„’s war früh im Herbste, als ich durch des Dörfleins Gasse
Der Hütte zuschritt, wo mein Kind gewohnt;
Da fiel mir auf, daß meinem lauten Gruße
Die Dörfler nicht, wie früher, froh gelohnt,
Und Unheil schwanend, streckte ich die Schritte,
Bis bald im Stüblein knarrten meine Tritte.”

„Doch statt dem lieben Gruße meines trauten Kindes
Begegnete mir scheu die Pflegerin.
Ihr traurig Willkomm wollte kaum vom Munde,
Es fuhr wie Todesängsten durch mich hin
Und ging es lange, eh’ ich’s mochte wagen,
Verzagten Sinnes nach dem Kind zu fragen.”
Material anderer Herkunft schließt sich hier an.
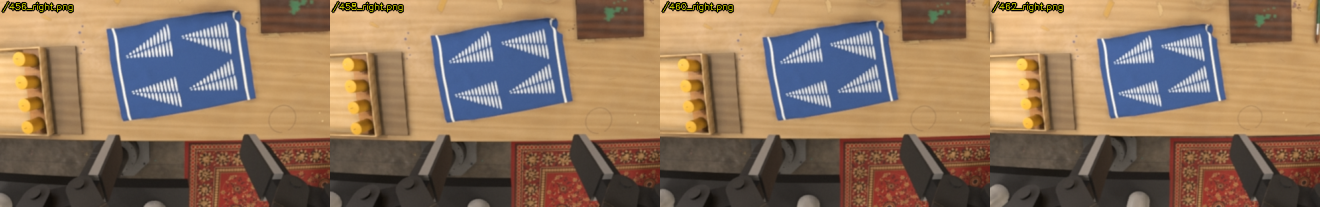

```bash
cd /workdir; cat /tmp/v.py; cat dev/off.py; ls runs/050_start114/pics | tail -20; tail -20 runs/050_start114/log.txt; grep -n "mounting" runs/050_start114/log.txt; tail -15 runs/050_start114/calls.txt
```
„Mit wenig Worten, aber unter vielen Thränen,
Erzählte mir das Weiblein, daß der Weih’
Am selben Tag mein Vögelein sich raubte,
Als ich im Lenz von ihm geschieden sei;
Doch soll es munter auf der Thierburg weilen
Und Tisch und Lager mit dem Herrn dort theilen.”

„Da wich mein bang Gefühl des Zornes närr’schem Toben,
Und Fluch auf Fluch fiel auf des Kindes Haupt;
In blindem Wüthen schwor ich, mich zu rächen
An ihm, der mir mein einzig Kind geraubt.
Aufschreiend: „denen will ich’s Nachtmahl würzen!”
Wollt’, rasend, schon ich aus dem Stüblein stürzen.”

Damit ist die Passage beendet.